Meet the firms that ditched old names for new ones – and the challenges each faced

Your business name is at the heart of your brand. It is the main recognition tool for customers and suppliers alike. It identifies you and represents your values and strengths.

So deciding to change it is a major step which needs careful planning and sensitivity.
Real Business spoke to four business leaders who made the decision to change names. Why did they feel the need to do it, and how hard was the process?

(1) Lifesum 

The Swedish health and fitness app made the change from its original name of ShapeUp Club in December 2013. CEO Henrik Torstensson told us all about it.

Why the name change?

We wanted the brand to focus on holistic health rather than just “shaping up”. The change reflected our goal to help people around the world become happier and healthier, rather than focusing on aesthetic fitness. It also reflected our international ambitions, as we were growing rapidly. 

It had been pointed out to us by a native English speaker that “ShapeUp Club” sounded more like a morning exercise routine on a bad holiday than a health and fitness app. It didn’t seem to conjure the premium associations we wanted, so we refined it.

What was the process like?

I gave everyone in the management team a deck of post-it notes and asked them to write down 100 different names each. We then all gathered in our COO’s summerhouse in Sweden and plastered the notes all over the walls and windows. 

After many qualifying rounds we boiled the list down to six favourites. Then came the administrative process of seeing which names were legally viable, when it came to domain regulations and other technical aspects. We announced the new brand “Lifesum” in December 2013, immediately prior to the new year period when people’s thoughts turn to health.

Was it easy?

It was definitely challenging and at times pretty nerve-wracking. In hindsight though, we achieved exactly what we wanted from the process and so it was more than worth it.

Did it cost a lot?

No as we did nearly all of the work ourselves. For very specific tasks, we used advisors.

What were the risks?

Our main concern was that we would lose a proportion of our existing customers when we switched over.

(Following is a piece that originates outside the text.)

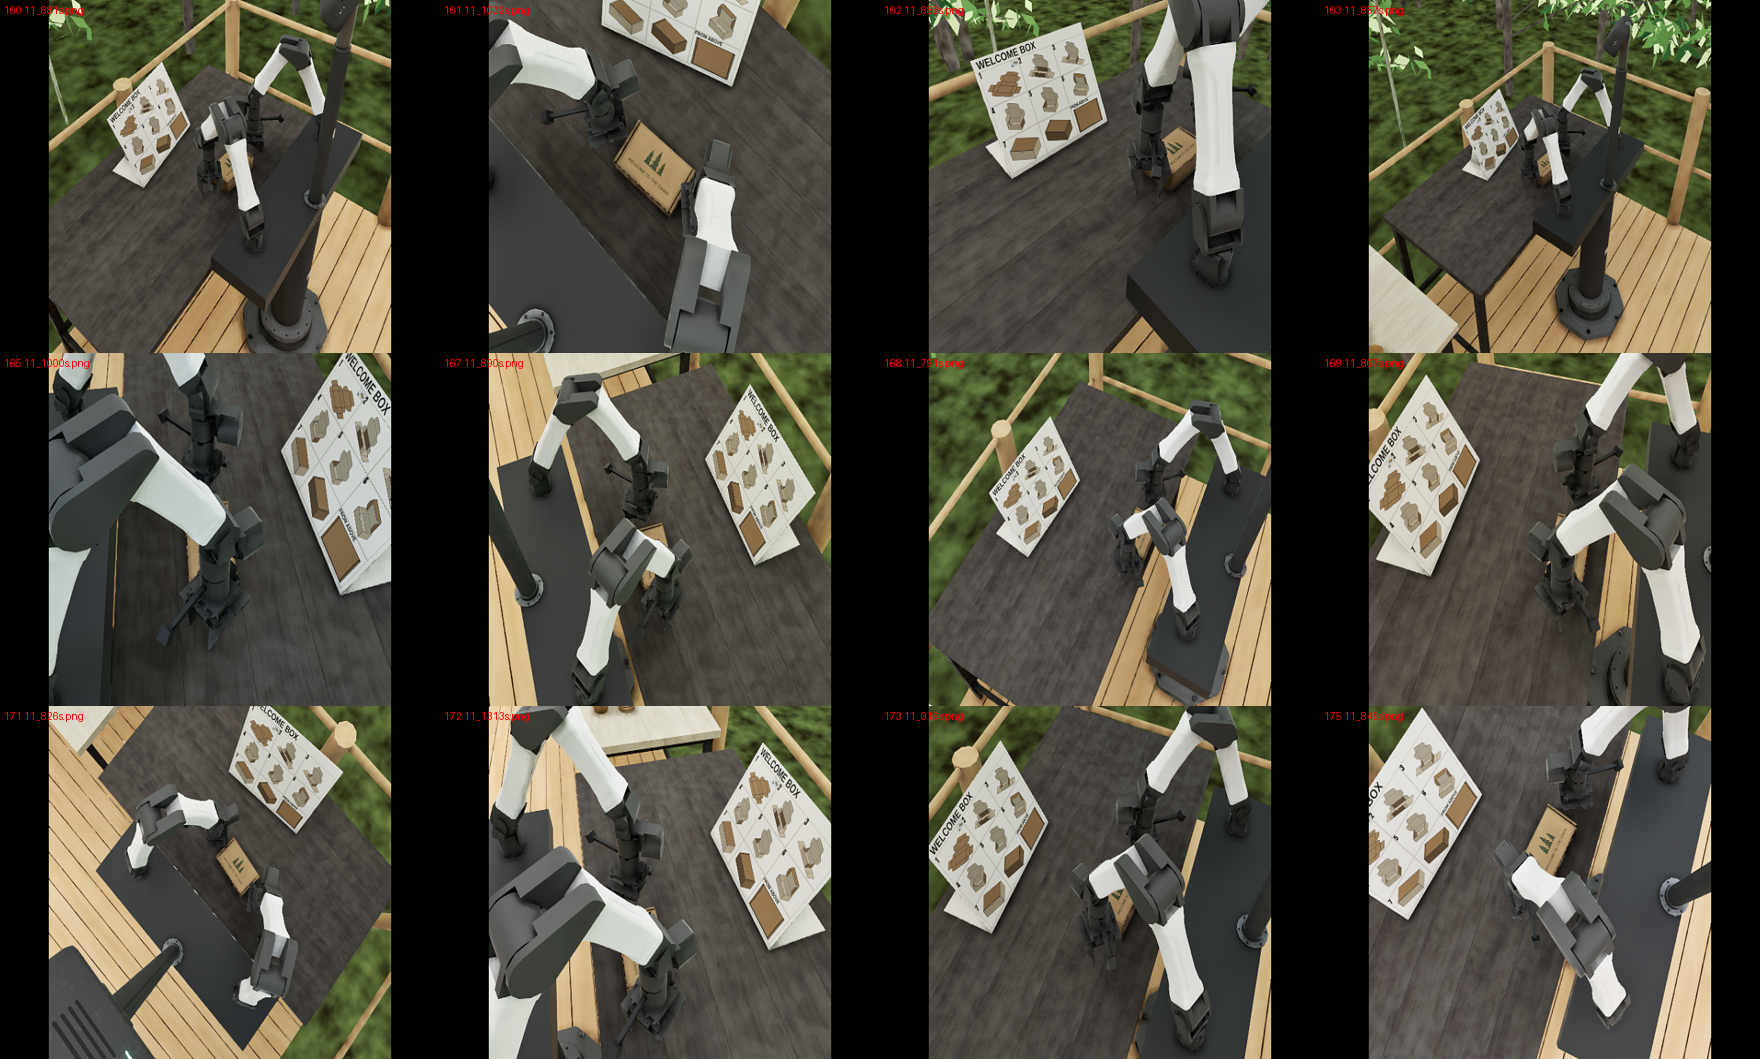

Fortunately, this didn’t happen, in part because we communicated the change heavily through our own channels so that all our users knew it was coming and understood our logic.

How did employees/customer engage with the new name?

Both our employees and customers liked the new name a lot, particularly internationally. As you would expect, not everyone was on board at the start but in the end the majority of people came round to the change. 

We kept all the processes (e.g. logo design) as transparent as possible so that everyone was in the loop. That way we all warmed to the new brand together. The new name matched our ambition perfectly.

Read more about the subject:

(2) Handy

The on-demand cleaning and DIY service, which launched in the UK last year after buying Mopp, changed its name from Handybook. A spokesperson from the company let us know more detail.

Why the name change?

Some people genuinely thought that “Handybook” was a type of book! Though of course not the only reason, we decided that the name did not match the simplicity and clarity of our app. 

We wanted something that could become a verb and that had the catchiness of the likes of Google and Skype. Handy is not a listings service but some people thought it was. We wanted the new brand to focus on the actual services provided and to do so we had to ditch “the book”.

What was the process like?

Measured. We decided in-house on the Handy name before approaching the owner of the existing url. That was a German mobile phone company who, after some negotiating, handed over both the domain and the Twitter handle to us. Once this was secured we went to a branding agency to make sure it was done in the right way – which it was.

Was it easy?

We did extensive testing on consumers across the board, which was met with a great response. This confirmed we were doing the right thing. We also did a competitive audit of other brands in the space, to see what worked and what didn’t. There is so much in a name, both actively and subconsciously, that it was worth taking our time.

What were the risks?

We had to make sure we didn’t lose the value of the existing brand. It was a tactical transition, but one we were fully aware could backfire if we weren’t thorough enough. That said, it was all handled incredibly carefully and, thanks to excellent planning, by the time wheels were in motion, we were quietly confident that people would love Handy.

How did employees/customer engage with the new name?

People really liked that the new logo was an ambigram, and so read the same upside down. It was a huge success.

Was it beneficial?

Yes, of course. The new name is much more catchy, our brand recognition is much sharper and it has generally been conducive to wider awareness of what Handy is about.